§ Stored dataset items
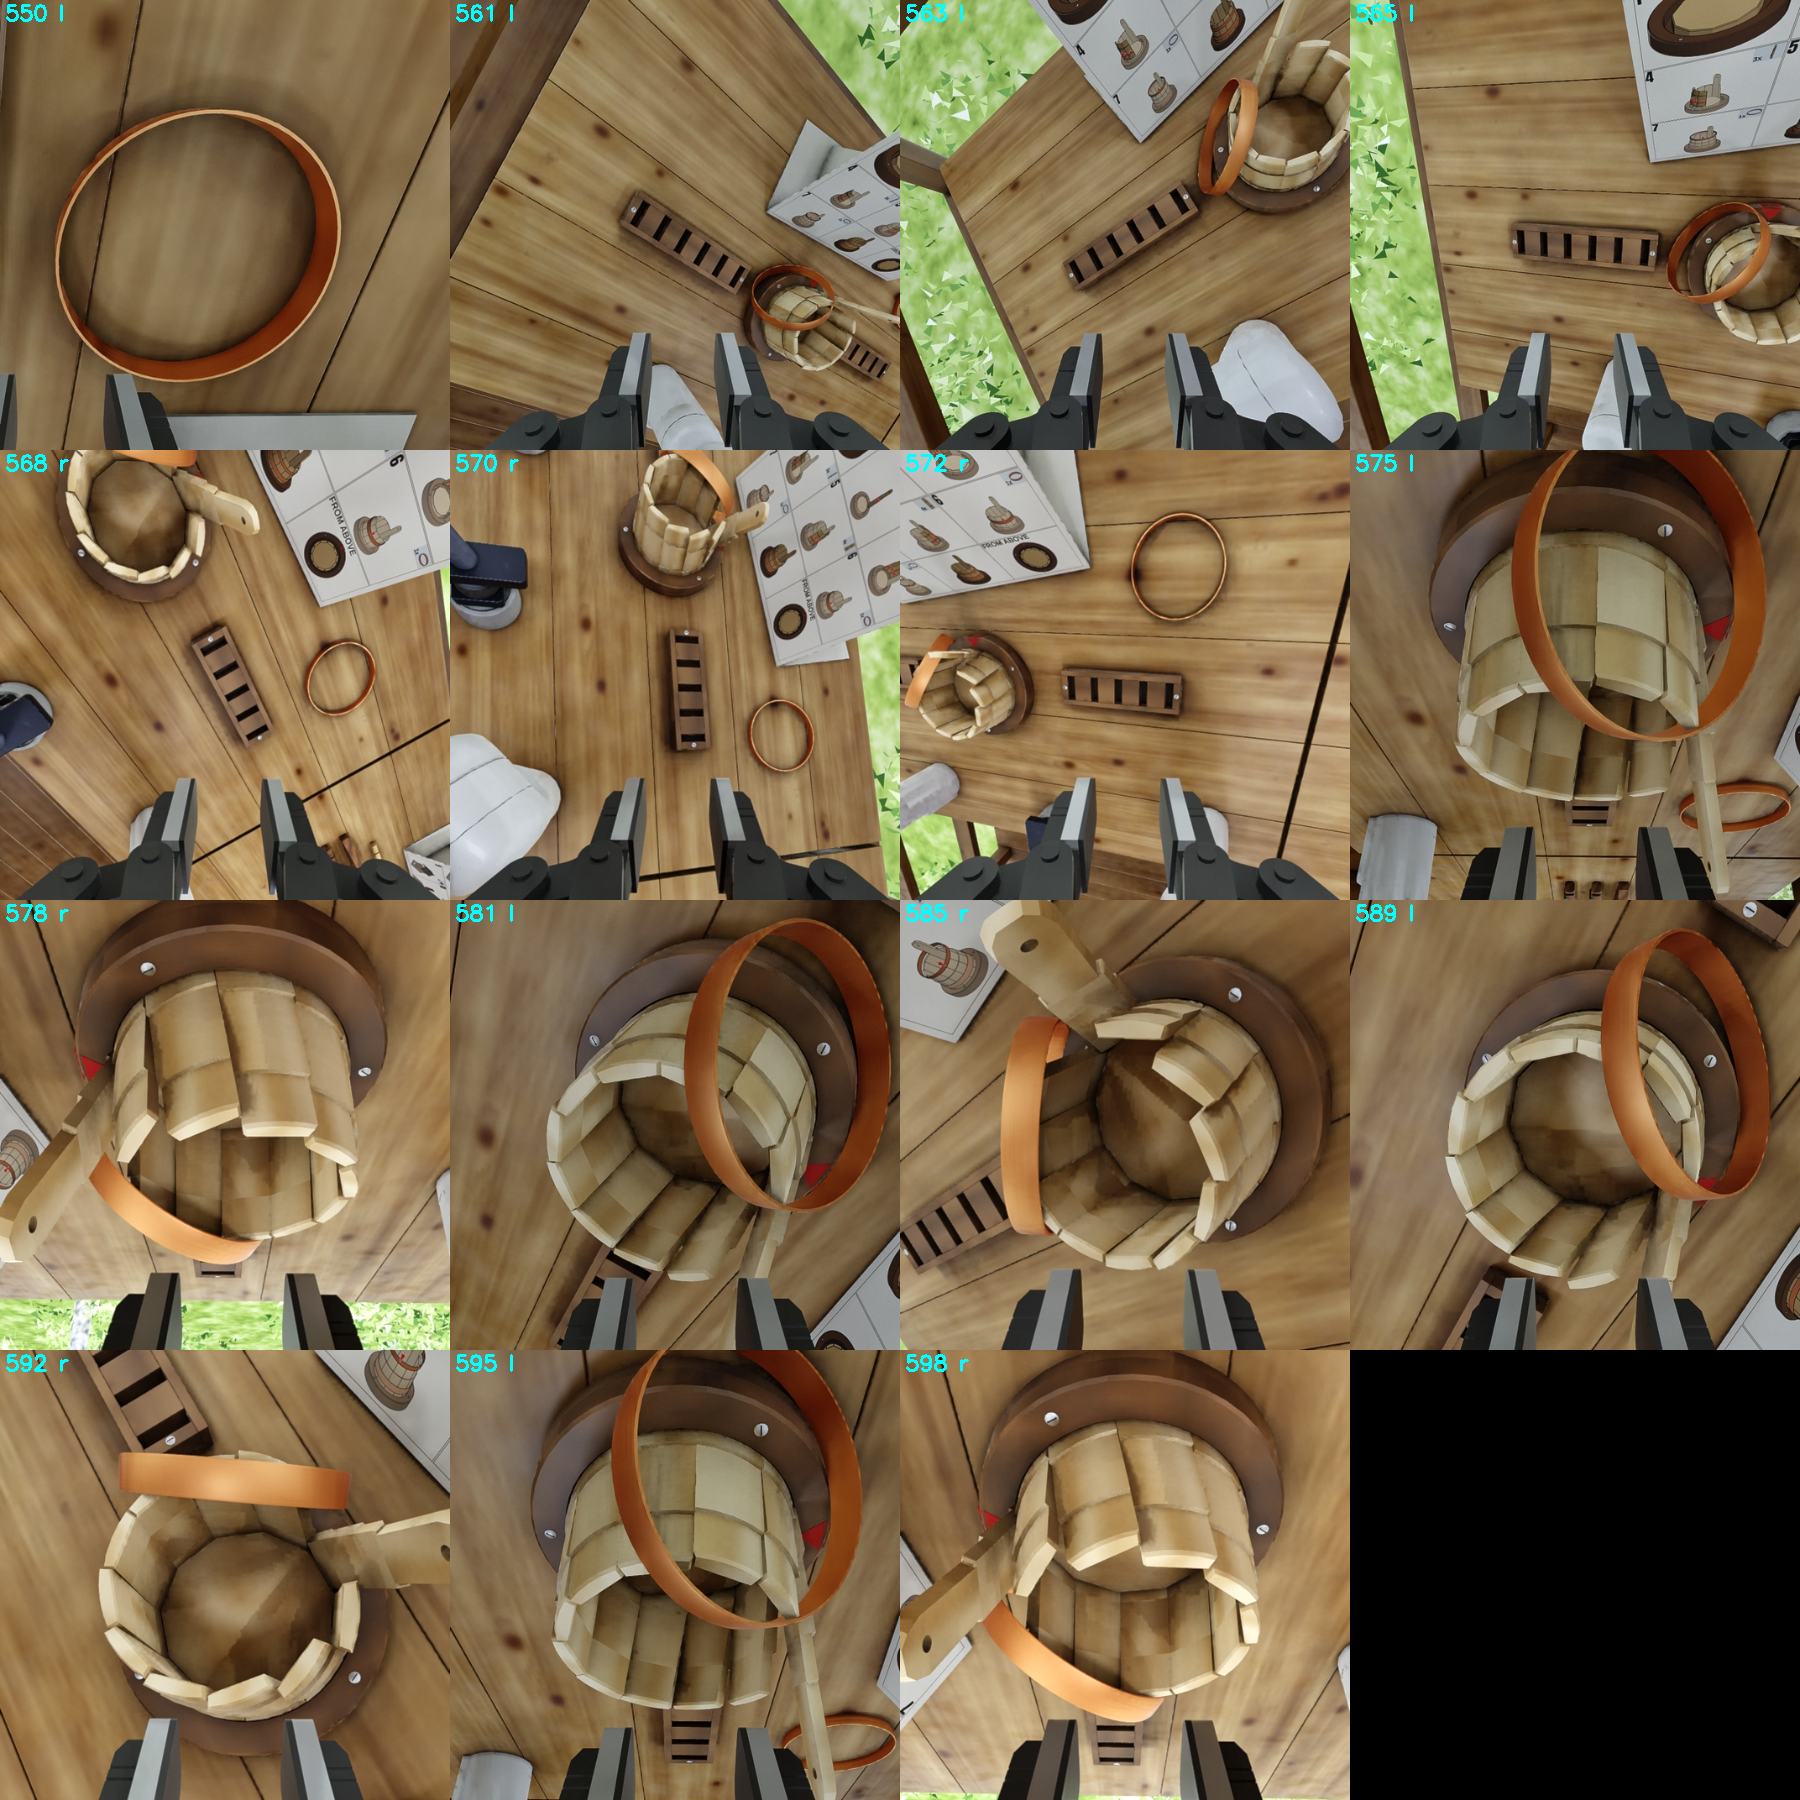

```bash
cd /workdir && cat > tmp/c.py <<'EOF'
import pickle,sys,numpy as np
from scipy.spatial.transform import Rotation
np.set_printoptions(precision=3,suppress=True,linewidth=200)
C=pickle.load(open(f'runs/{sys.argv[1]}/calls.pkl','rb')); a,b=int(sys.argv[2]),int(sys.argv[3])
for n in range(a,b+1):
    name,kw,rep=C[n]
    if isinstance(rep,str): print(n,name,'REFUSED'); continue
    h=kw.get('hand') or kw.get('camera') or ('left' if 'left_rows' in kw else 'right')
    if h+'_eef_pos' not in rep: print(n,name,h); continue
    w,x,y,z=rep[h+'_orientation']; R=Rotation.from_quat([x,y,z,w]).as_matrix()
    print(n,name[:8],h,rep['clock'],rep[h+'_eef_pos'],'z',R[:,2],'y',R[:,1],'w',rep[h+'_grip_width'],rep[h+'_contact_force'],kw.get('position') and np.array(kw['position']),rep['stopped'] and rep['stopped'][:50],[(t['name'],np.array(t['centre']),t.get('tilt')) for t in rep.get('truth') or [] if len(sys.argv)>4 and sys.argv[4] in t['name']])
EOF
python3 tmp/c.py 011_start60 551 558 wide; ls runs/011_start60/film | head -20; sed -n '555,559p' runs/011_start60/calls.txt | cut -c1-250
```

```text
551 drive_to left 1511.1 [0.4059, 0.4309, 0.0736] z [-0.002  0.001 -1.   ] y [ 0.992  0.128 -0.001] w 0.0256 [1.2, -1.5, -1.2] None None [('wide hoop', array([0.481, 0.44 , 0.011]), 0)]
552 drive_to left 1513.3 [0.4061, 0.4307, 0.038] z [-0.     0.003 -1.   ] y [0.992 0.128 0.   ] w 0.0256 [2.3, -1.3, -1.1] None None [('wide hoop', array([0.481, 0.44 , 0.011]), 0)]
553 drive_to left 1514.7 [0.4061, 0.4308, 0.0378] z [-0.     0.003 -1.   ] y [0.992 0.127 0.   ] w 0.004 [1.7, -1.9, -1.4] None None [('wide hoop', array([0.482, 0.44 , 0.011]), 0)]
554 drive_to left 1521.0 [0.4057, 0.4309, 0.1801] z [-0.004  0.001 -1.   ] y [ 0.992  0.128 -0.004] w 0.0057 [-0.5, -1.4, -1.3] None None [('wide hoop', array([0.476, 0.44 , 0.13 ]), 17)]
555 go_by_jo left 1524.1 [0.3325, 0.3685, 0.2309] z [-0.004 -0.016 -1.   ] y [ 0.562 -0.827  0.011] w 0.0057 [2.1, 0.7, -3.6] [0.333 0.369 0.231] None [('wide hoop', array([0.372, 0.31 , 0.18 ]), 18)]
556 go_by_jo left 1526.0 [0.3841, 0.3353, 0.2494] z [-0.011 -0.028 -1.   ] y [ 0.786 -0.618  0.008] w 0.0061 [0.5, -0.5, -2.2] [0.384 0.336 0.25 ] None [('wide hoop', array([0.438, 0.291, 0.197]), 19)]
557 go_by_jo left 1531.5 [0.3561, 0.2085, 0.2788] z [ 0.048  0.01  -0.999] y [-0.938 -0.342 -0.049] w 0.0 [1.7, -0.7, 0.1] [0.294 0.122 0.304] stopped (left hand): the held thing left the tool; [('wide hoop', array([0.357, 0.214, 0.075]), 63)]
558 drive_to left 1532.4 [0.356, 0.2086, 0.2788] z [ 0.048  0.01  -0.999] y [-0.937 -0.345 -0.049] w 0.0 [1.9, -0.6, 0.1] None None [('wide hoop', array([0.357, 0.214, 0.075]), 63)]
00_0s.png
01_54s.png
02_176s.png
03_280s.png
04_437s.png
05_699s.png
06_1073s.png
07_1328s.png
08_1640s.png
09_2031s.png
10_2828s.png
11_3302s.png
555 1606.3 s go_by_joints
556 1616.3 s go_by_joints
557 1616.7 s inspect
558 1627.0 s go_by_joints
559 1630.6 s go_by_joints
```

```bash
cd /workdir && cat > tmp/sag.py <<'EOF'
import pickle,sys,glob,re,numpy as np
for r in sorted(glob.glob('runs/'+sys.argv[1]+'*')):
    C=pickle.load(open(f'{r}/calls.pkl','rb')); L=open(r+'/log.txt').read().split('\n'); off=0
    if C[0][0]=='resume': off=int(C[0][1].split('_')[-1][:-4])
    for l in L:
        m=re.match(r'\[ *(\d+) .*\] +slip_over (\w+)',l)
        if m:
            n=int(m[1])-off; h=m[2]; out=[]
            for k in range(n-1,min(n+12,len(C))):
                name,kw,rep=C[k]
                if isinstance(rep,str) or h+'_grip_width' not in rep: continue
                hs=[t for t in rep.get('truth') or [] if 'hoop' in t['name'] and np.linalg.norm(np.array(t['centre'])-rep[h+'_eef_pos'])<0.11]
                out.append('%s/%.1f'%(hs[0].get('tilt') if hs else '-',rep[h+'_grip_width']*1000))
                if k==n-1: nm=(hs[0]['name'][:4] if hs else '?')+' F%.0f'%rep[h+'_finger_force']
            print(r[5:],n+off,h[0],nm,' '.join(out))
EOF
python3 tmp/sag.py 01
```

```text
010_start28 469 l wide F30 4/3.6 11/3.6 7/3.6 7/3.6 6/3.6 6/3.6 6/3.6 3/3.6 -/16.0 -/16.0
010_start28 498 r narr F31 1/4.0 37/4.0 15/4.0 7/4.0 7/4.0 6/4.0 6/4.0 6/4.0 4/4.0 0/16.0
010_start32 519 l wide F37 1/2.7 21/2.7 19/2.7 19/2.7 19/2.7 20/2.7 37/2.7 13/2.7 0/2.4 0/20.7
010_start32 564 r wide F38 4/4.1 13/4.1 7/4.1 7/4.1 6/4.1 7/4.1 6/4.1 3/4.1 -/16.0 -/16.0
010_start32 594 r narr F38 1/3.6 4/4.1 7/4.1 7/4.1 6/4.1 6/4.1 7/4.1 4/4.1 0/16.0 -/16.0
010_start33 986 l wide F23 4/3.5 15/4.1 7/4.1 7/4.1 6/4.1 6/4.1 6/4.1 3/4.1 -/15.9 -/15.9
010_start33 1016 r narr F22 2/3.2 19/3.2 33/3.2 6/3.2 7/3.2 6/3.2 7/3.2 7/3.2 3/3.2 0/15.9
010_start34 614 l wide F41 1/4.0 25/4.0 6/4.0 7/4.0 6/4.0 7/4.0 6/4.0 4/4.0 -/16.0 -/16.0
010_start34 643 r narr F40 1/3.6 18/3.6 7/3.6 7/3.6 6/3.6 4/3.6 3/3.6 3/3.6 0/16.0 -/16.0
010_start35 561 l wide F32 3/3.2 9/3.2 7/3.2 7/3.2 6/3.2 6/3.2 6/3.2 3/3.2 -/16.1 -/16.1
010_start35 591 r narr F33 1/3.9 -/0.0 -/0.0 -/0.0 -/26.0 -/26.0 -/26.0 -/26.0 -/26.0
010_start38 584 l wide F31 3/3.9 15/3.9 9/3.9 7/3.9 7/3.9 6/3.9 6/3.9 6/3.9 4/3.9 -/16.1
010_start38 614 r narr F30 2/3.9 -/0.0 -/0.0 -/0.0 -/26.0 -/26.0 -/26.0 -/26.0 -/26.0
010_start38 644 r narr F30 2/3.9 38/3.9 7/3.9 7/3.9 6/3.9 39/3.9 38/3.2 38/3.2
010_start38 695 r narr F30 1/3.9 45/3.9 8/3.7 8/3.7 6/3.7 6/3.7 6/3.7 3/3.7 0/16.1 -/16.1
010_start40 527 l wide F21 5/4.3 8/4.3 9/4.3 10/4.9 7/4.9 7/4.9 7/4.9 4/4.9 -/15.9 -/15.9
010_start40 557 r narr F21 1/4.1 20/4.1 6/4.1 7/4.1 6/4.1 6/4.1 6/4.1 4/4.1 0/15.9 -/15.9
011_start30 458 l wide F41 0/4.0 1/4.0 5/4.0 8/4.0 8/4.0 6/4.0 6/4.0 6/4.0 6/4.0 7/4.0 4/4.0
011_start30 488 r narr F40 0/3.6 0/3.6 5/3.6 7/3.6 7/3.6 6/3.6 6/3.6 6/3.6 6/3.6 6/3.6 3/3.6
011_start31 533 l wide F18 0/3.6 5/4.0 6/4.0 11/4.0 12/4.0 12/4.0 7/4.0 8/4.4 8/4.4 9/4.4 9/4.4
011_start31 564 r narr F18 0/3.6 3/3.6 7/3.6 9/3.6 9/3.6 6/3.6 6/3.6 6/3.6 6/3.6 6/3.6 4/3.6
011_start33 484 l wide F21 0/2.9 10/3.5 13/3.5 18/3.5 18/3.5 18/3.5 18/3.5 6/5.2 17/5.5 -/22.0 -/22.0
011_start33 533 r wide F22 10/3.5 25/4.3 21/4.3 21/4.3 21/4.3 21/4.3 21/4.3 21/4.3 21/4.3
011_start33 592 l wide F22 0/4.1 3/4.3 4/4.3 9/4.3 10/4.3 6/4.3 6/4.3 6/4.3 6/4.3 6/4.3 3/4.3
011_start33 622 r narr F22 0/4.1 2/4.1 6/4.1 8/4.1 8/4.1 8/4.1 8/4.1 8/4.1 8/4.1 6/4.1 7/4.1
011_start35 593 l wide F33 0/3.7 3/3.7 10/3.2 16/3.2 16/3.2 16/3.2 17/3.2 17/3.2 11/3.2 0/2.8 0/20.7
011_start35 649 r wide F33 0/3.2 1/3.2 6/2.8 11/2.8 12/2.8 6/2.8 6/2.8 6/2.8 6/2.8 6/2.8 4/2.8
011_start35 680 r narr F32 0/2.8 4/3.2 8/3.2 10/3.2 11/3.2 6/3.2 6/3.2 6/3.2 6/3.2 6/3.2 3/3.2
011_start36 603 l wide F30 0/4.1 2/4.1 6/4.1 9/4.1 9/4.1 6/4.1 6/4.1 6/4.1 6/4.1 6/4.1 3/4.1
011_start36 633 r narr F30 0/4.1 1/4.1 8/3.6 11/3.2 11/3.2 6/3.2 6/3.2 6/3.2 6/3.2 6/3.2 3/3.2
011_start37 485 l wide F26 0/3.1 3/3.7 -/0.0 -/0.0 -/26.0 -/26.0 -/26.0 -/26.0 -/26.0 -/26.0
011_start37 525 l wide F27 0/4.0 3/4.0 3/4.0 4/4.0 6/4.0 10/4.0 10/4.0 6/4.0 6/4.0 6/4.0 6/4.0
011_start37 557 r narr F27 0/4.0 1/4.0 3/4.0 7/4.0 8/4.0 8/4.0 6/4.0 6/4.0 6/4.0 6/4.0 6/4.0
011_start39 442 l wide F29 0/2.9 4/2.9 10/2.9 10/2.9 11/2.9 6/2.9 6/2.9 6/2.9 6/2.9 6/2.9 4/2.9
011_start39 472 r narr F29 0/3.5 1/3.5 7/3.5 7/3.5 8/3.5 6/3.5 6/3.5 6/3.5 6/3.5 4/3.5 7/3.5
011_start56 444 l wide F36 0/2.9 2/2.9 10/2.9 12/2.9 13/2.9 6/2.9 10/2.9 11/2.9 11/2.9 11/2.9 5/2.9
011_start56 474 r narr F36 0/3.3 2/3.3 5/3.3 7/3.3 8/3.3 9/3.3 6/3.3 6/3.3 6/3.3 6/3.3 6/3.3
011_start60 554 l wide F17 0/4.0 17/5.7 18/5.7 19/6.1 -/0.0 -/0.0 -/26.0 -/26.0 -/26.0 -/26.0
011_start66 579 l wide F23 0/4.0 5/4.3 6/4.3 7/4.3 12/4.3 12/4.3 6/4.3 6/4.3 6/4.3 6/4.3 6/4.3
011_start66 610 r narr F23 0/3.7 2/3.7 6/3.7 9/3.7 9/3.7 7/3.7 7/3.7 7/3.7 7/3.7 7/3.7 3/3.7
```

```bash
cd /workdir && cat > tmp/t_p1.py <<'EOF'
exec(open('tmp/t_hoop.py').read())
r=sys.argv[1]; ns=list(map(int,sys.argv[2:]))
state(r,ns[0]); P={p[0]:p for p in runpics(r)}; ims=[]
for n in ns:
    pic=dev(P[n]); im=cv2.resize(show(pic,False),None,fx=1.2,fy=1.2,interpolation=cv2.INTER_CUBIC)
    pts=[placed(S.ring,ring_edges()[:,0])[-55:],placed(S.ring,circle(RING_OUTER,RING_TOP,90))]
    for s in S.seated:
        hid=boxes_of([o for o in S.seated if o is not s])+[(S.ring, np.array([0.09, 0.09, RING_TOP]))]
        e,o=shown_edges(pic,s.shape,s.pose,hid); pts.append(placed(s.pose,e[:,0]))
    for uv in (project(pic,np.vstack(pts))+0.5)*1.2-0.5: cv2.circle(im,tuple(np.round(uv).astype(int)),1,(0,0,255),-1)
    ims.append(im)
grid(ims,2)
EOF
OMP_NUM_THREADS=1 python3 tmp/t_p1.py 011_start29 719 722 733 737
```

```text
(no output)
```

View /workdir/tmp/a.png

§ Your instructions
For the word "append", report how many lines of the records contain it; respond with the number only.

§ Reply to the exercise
3